Besides, the Roadmap also includes quitting the use of four types of plastic in 2022: plastic bags, foam boxes, single-use plastic cups and plastic straws.

According to the Department of Environmental Quality Promotion, Thais generate as much as 1.14 kilogram of garbage per head per day, contributing to the 27.04 million tonnes of waste per year reported The Nation.

The average Thai consumer uses approximately eight plastic bags a day – or 500 million plastic bags per day for the whole nation.

More plastic bags than fish ?

Protecting marine environments is a growing priority in East Asia. In 2016, the World Economic Forum predicted that there would be more ocean plastic waste than fish by 2050 without effective intervention.

The conference adopted resolutions on promoting sustainable development, including cooperation in reducing marine plastic debris.

Marine plastic pollution can threaten the security and development of regional countries and destroys the marine ecosystem by killing sea creatures and polluting the marine environment.

Seafood contaminated with microplastics threatens food safety and public health across Asia as many people in the region rely on seafood for their protein intake.

Unsustainable practices in marine-related economic sectors are contributing to the surging amount of plastic debris in regional seas that harm local businesses.

Bali and Boracay depend on revenues from tourism. Severe plastic pollution in the coastal areas damages their reputation as popular tourist destinations, while disruption in the marine ecosystem can also intensify competition between states for marine resources.

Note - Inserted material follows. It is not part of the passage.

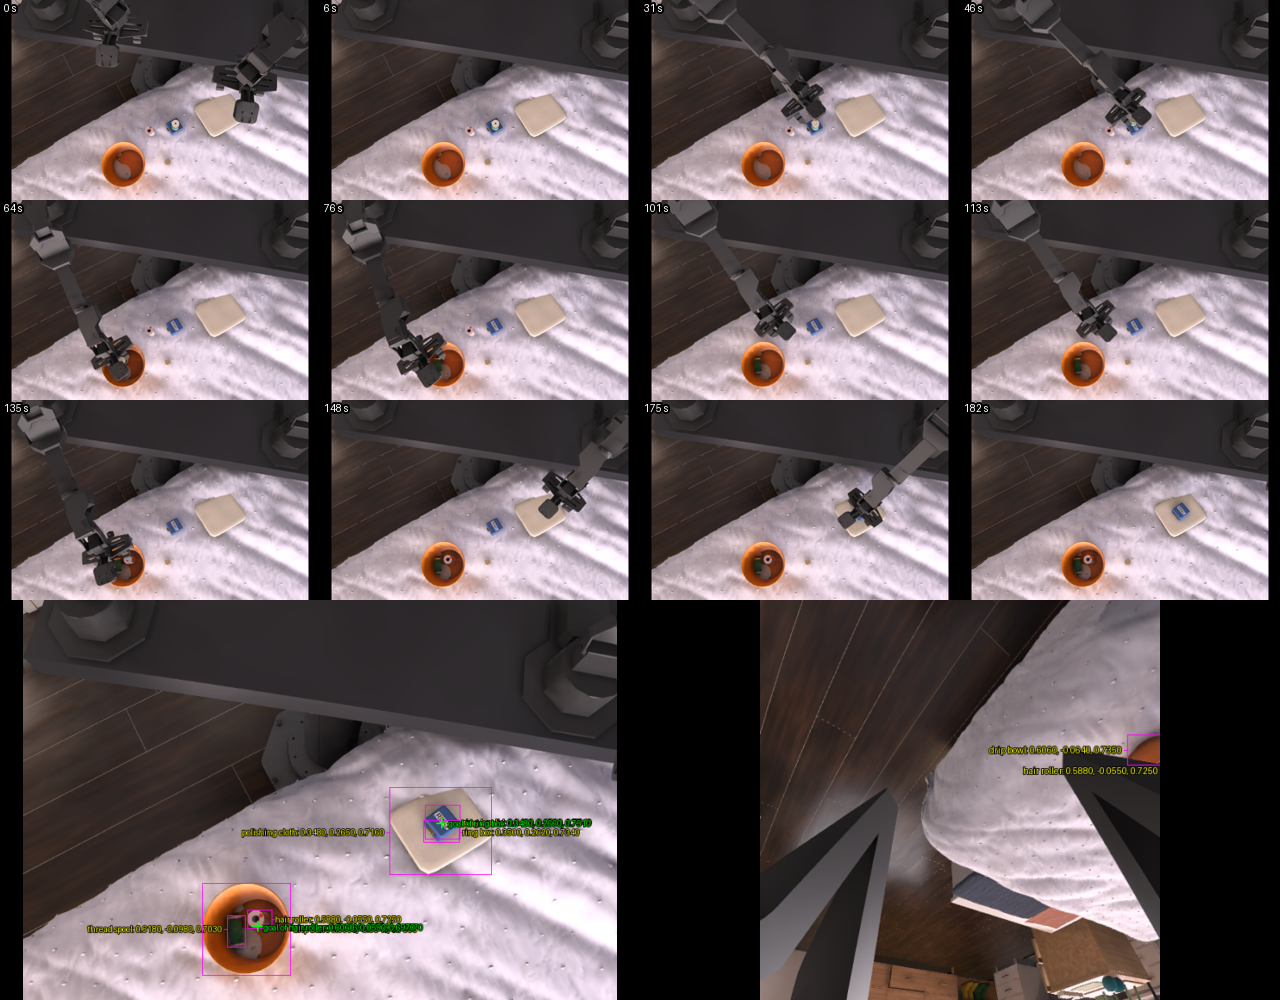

China, Indonesia, the Philippines, Vietnam and Thailand accounted for 60 per cent of the plastic waste disposed of in the oceans according to a report by the Ocean Conservancy and the McKinsey Center for Business and Environment in 2015. Japan ranks second globally at the per capita level.

But some countries are taking action to tackle the challenge. Indonesia has set a target to reduce marine plastic debris by 70 per cent by 2025.

The central government imposed a trial of taxing single-use plastic bags in some cities in 2016. In 2017 they pledged US$1 billion to reduce marine plastic debris and other wastes.

In Singapore, the National Parks Board and the International Coastal Cleanup, a non-governmental organisation, started a two-year study in 2017 at nine coastal sites. Conservationists and scientists presented The Blue Plan to the government in October 2018 outlining recommendations on how to monitor and reduce marine plastic waste.

Vietnam and the Philippines are developing a national action plan to deal with the mounting challenge. The Japanese government started the discussion to draft a national strategy with specific goals and targets in August 2018. There are also discussions on strengthening regulations and laws related to the issue, with a bill passed in June 2018 aimed at reducing microplastics.